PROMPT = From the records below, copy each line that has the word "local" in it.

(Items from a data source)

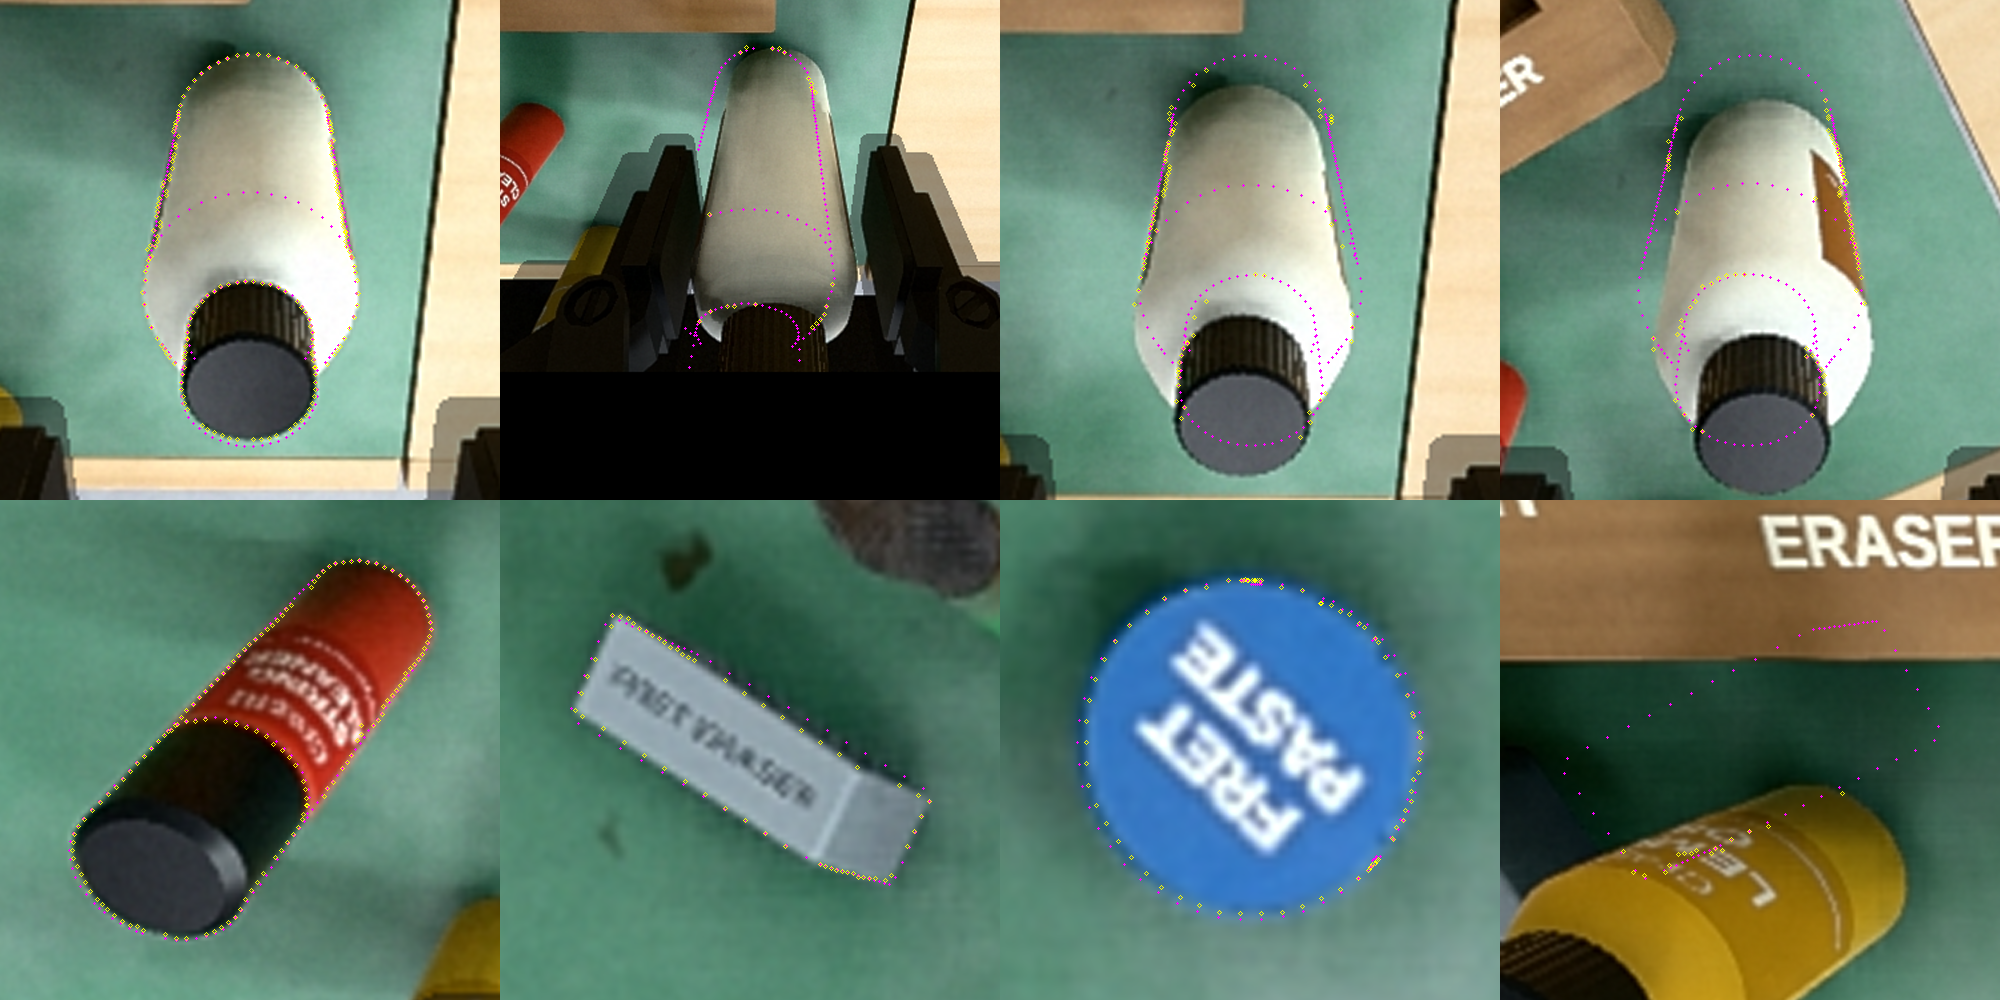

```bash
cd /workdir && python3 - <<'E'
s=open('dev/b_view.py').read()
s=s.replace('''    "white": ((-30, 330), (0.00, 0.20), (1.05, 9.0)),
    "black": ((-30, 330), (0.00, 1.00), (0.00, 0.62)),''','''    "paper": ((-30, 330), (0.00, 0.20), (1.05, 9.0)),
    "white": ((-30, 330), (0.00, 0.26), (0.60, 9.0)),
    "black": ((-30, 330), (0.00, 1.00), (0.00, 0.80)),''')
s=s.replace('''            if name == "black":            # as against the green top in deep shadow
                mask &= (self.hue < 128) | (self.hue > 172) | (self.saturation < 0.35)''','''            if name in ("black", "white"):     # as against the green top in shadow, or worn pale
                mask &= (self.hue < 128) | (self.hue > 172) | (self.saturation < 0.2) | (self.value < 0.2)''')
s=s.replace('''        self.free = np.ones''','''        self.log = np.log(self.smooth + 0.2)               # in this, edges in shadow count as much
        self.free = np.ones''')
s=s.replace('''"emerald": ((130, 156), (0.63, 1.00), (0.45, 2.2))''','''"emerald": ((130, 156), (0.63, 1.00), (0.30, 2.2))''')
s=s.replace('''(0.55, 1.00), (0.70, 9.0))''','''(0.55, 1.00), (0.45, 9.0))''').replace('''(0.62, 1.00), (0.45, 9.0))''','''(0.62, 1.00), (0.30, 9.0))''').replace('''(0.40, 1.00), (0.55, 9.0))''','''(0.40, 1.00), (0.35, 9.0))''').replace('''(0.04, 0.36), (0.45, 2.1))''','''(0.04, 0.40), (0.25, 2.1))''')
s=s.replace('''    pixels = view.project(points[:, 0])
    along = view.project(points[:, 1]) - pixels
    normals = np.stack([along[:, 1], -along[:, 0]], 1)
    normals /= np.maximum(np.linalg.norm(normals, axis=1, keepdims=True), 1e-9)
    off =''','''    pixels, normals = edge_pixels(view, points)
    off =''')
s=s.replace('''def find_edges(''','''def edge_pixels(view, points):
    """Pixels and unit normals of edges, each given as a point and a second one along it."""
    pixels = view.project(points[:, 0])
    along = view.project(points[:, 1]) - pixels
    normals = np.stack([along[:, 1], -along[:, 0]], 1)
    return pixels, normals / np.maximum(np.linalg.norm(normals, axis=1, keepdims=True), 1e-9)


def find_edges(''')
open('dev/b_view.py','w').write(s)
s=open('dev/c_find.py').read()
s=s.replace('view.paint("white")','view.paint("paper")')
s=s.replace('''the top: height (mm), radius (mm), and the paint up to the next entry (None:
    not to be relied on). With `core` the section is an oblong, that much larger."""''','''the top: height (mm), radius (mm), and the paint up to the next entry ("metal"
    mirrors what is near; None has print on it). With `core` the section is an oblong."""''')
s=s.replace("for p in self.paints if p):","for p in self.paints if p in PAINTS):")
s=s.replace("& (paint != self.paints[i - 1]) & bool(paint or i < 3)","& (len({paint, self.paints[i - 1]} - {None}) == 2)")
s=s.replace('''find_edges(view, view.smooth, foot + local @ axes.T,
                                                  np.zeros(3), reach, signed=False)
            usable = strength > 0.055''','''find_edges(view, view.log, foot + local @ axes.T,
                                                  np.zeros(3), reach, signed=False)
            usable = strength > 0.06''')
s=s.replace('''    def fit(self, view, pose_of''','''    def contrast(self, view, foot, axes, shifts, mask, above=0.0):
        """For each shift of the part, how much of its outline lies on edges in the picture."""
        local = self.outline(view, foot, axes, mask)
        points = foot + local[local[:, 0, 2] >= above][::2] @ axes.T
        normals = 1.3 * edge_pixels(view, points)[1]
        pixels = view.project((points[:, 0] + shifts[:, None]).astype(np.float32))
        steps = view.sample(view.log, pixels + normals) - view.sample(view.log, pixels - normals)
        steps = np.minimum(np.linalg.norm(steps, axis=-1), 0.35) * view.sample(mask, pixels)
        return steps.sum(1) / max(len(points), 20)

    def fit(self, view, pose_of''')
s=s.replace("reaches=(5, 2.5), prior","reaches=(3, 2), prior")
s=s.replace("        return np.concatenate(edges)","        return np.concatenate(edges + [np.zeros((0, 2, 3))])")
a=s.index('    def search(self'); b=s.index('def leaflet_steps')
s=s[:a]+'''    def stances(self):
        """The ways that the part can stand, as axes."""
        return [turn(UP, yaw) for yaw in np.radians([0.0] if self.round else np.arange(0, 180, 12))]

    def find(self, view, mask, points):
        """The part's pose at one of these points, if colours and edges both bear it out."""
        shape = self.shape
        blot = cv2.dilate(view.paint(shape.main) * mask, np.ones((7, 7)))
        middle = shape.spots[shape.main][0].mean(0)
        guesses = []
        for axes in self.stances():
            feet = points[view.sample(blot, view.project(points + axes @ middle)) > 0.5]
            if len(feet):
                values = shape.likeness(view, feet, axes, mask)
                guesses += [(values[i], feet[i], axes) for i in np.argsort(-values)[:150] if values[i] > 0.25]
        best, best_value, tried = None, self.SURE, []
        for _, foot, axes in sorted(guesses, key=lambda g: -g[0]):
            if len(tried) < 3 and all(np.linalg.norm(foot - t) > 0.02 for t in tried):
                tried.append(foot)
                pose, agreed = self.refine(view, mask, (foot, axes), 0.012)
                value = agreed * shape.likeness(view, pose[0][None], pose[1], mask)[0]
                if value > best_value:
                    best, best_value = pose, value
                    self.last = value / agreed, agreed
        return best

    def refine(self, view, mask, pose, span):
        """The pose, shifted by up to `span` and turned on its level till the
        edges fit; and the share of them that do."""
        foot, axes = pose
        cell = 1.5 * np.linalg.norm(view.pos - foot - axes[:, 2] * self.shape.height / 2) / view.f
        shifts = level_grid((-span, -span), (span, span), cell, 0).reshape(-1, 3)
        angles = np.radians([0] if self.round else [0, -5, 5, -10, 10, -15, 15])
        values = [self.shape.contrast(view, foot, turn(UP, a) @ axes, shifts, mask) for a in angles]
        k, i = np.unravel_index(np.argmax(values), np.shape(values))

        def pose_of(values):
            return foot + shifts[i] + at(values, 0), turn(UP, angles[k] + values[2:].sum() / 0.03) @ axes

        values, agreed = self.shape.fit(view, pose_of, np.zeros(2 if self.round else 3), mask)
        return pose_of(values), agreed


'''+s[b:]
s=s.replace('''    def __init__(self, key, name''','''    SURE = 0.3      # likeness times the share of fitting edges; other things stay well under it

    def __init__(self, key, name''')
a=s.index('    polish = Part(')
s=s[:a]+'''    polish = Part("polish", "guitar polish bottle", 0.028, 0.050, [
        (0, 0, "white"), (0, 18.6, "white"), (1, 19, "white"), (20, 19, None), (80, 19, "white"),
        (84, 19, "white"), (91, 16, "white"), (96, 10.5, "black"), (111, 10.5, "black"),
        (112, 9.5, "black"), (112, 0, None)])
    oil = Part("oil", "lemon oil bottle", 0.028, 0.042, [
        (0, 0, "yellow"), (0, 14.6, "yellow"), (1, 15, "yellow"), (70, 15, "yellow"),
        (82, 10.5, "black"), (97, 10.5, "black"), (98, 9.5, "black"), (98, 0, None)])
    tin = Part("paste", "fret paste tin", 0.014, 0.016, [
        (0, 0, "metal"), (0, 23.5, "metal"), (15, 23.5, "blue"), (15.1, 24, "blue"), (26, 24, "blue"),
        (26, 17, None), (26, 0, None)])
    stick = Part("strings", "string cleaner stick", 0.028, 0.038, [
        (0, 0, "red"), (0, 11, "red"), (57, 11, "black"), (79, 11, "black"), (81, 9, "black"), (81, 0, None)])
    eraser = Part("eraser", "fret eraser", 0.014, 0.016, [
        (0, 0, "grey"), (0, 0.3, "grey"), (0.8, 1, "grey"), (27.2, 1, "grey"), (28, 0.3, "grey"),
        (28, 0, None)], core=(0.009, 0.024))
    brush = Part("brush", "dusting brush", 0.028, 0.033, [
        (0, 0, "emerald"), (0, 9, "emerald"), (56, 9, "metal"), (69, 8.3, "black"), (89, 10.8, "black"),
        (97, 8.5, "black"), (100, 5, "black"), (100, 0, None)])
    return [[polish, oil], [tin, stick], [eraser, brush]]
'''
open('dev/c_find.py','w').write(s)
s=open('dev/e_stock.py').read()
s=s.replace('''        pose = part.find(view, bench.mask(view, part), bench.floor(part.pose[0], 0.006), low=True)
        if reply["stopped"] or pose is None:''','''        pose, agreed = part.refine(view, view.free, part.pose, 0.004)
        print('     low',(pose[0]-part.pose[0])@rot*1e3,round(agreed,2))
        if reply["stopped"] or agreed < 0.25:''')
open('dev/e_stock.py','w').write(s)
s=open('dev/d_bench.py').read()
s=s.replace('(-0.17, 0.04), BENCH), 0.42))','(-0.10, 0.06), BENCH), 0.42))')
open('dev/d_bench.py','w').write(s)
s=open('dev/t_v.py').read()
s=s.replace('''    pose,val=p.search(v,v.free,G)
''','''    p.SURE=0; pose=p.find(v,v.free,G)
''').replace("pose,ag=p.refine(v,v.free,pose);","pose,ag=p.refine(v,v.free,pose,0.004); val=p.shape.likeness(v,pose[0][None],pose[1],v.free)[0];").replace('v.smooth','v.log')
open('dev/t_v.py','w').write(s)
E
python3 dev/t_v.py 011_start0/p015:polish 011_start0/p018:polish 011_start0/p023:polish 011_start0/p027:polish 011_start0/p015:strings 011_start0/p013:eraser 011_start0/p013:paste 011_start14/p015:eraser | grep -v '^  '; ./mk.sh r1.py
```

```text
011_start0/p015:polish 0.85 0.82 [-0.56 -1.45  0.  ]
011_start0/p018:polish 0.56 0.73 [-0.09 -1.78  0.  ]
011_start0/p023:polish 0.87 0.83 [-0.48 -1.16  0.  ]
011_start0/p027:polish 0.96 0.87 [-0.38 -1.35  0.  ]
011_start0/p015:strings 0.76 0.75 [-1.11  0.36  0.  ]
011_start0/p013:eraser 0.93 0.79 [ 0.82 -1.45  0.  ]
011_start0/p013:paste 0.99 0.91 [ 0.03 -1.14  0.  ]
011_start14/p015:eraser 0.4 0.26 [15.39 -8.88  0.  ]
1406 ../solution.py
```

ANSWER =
s=s.replace('''find_edges(view, view.smooth, foot + local @ axes.T,
            usable = strength > 0.055''','''find_edges(view, view.log, foot + local @ axes.T,
        local = self.outline(view, foot, axes, mask)
        points = foot + local[local[:, 0, 2] >= above][::2] @ axes.T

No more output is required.